This issue came out over a year after the previous one, and creator Beto Hernandez does some deck cleaning, mostly for Luba and Khamo’s so-far series-long arc about him being in trouble with the police.
But first, there’s a Steve Stransky story; Steve’s been in Luba before (and maybe New Love) as Guadalupe’s friend, but he’d been in Love and Rockets too. Only I kind of forgot. Or I had the thought he was a returning character but didn’t think it was relevant enough to look up. So this story has a bunch of Steve Stransky antics and some other returning characters from Rockets.
It also reveals Fritz was married (and divorced) at least twice, the first time to a gangster of some kind, the second time to a deadbeat musician who Steve knows. Beto’s characterization of Fritz is very different this issue than usual. It’s a little strange how Beto’s brother Jaime did a secret husband reveal in his Rockets spin-off, and now Beto’s doing it here. Or is he? If I forgot Steve Stransky, did I forget Fritz’s husband? Beto doesn’t cover character histories in the roll call.
So a meteor is going to hit the planet and presumably wipe out human life. Everyone’s acting a little weird and calling in old debts; for Steve Stransky, it means getting Fritz to meet up with her ex, who wants some money from her. The ex also knows Igor, and Igor suddenly knows Fritz, and I really don’t remember these storylines intersecting before. It’s okay, though, even if Fritz’s character’s different (there’s some continuity, however, with her model boyfriend, Enrique, showing up in a wordless part).
Even if Fritz is sympathetic to her ex, her sister Petra is very much not. Steve has a crush on both Fritz and Petra. And also Guadalupe, who’s around but without any story for herself. Because it’s a Steve story. The meteor crisis kind of lets Beto do whatever he wants. With this first story, anyway. The second is a different beast.

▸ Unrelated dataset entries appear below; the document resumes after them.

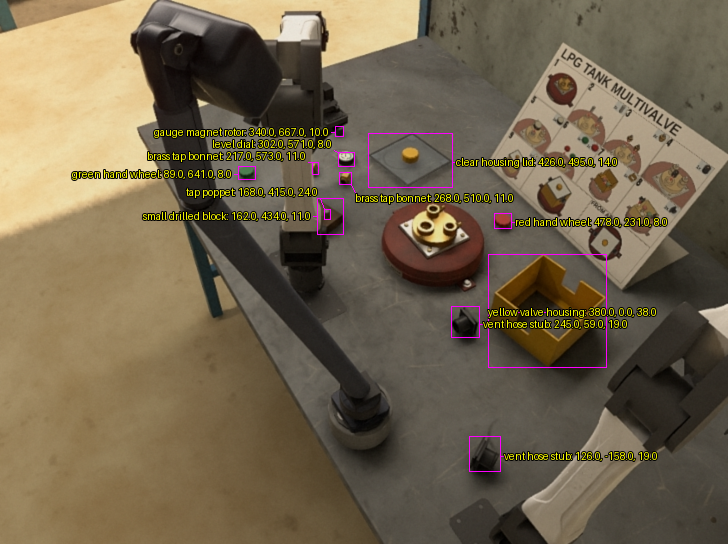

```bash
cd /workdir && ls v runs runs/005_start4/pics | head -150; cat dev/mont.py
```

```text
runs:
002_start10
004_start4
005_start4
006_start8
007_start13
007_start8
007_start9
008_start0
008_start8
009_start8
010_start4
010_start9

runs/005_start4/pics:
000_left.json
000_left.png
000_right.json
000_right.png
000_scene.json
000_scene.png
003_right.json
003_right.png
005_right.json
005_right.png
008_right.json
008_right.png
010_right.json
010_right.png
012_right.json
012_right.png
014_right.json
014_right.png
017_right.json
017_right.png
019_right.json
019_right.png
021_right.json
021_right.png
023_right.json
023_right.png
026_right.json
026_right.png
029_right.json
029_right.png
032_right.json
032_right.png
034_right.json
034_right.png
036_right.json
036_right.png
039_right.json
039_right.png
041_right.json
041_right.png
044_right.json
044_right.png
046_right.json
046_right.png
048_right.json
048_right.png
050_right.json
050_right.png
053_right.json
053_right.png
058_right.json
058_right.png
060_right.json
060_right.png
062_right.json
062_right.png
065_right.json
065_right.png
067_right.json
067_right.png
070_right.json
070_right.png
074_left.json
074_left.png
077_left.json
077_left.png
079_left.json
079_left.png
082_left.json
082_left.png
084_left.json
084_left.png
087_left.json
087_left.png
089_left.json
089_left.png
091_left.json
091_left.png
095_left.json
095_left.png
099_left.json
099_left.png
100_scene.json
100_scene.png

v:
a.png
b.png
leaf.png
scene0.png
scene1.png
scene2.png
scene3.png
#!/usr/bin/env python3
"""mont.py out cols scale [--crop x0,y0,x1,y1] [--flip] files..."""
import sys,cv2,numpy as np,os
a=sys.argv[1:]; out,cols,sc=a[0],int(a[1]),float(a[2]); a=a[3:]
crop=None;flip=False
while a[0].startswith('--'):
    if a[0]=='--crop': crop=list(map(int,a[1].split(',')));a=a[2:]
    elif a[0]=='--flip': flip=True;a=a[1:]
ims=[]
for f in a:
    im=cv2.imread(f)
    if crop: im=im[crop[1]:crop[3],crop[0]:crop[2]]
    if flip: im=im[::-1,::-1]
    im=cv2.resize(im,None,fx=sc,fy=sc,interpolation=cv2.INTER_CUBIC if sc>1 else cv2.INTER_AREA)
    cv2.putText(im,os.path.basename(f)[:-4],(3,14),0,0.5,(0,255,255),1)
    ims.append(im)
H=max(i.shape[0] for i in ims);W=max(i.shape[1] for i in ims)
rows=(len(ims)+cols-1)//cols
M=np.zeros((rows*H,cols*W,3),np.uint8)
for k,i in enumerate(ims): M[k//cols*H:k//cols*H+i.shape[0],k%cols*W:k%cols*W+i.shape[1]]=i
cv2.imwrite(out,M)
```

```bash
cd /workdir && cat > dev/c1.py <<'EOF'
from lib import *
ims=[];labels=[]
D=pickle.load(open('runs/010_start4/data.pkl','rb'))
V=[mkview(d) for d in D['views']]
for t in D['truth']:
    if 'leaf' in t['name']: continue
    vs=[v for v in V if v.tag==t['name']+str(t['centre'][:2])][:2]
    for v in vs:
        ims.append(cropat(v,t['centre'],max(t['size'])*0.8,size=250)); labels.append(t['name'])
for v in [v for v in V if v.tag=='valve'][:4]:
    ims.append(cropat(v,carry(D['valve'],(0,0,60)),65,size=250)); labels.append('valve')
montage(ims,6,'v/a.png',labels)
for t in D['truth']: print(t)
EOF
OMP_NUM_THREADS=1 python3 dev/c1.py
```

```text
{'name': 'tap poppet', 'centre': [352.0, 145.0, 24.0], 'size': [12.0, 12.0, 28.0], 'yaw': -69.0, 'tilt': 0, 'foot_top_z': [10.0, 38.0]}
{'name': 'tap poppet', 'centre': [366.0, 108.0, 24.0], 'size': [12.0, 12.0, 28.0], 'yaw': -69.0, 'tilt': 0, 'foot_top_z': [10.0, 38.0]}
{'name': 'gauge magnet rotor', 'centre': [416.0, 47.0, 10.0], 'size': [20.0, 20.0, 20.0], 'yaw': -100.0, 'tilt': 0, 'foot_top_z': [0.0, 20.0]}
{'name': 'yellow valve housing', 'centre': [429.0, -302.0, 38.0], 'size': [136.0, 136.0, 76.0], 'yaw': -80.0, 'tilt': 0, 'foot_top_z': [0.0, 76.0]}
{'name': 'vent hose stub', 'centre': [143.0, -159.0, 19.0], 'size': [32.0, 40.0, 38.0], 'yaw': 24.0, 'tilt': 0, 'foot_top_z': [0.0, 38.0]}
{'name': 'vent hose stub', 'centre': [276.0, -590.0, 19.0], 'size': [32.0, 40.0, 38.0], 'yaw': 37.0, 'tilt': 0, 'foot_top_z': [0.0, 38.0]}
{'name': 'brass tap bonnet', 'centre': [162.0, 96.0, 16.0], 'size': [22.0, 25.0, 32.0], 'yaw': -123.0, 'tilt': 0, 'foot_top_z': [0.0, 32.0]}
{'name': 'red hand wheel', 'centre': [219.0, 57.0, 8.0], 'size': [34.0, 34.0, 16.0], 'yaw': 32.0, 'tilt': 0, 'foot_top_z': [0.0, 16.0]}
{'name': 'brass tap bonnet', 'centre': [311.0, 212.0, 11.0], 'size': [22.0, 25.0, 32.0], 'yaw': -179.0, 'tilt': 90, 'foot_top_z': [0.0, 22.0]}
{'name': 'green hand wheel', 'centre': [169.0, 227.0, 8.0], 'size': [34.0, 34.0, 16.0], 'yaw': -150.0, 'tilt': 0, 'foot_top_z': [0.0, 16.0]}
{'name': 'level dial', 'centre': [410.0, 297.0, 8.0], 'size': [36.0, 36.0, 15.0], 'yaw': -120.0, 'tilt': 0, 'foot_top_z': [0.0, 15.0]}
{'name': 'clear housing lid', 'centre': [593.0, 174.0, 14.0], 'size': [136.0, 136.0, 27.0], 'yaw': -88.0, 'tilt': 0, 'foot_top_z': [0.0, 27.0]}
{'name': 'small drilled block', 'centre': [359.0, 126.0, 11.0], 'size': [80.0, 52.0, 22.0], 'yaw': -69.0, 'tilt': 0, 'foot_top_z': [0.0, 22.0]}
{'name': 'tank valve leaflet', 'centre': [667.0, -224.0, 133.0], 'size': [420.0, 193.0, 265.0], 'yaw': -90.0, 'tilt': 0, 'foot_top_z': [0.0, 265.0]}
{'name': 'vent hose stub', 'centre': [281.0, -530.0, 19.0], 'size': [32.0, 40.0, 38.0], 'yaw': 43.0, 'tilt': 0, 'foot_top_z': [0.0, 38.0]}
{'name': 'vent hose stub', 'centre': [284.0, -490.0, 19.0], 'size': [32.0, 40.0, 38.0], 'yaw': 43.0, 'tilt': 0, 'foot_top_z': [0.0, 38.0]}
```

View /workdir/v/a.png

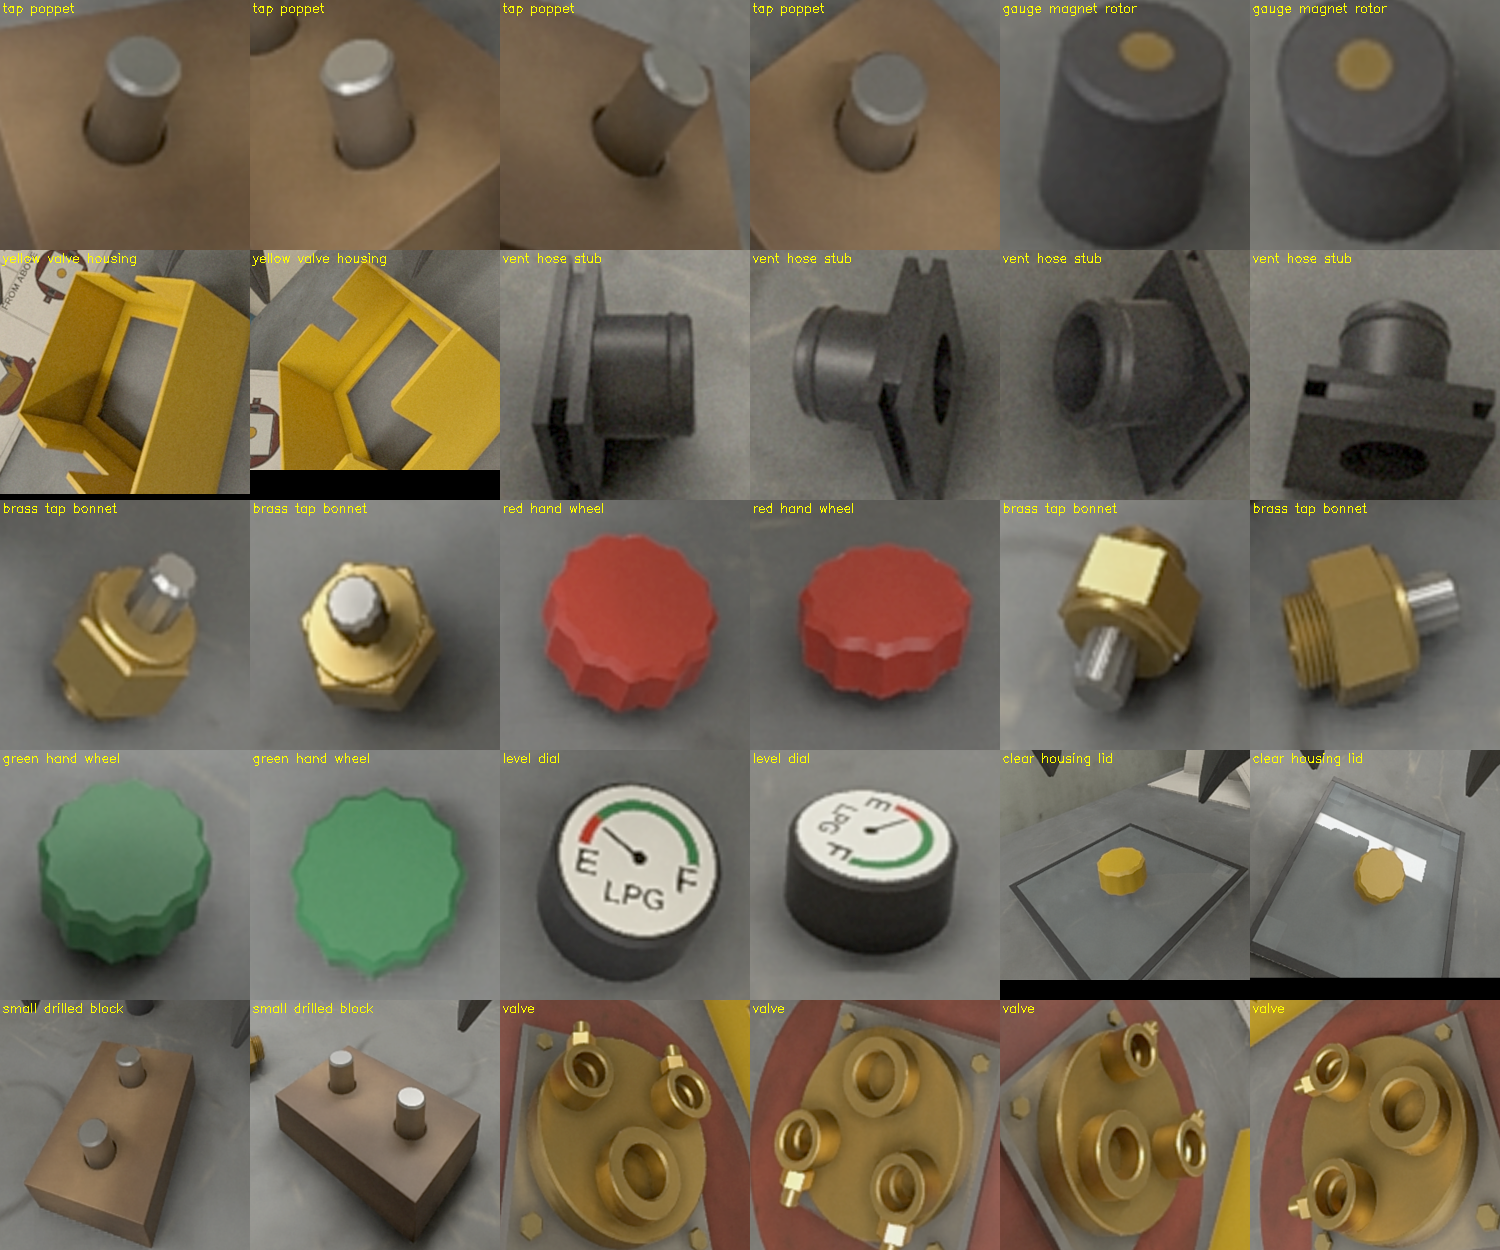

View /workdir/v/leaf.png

The second story is about Luba and Khamo’s bewildering experience regarding his criminal connections. In the last issue, Beto did a big twist: Khamo’s helping one gang against another, not the cops, and his handlers have plans for Luba. It raised many questions and made Khamo seem suspicious in ways dangerous to Luba.
If this story’s resolution holds, Beto’s not going to be doing anything with those threads. The story’s strange and discomforting, but it’s effectively done. Beto introduces one weird thing after another before wrapping up; it feels like a defeat, but the arc seemed written into a corner anyway.
The last story is about Hector. His ex-girlfriend, looking different than his first appearance where he hallucinated her, is getting a restraining order against him. Petra doesn’t like him being forgiving, while Fritz is all of a sudden upset Hector isn’t still into her, even though she gave him to Petra.
There’s a brief Venus appearance and gag at the start of the story, but it’s all Hector, including a courtroom scene where he thought balloons his way through the proceedings. The art and narrative are so disconnected it feels like Beto was doing an experiment with the Marvel Method, drawing from a plot, then adding the dialogue to the finished art. It’s also got the meteor’s impending arrival in the background.
The issue ends up being strongest for Petra, who gets a surprisingly (but maybe not unexpected) arc.
Also making the issue seem weird is the lack of Pipo, who appears but doesn’t have any lines because she doesn’t speak English and—besides Luba—no one speaks Spanish in the issue. I guess it feels more Love and Rockets than Luba.
It’s good, of course. But it’s not as good as the rest of the series has been.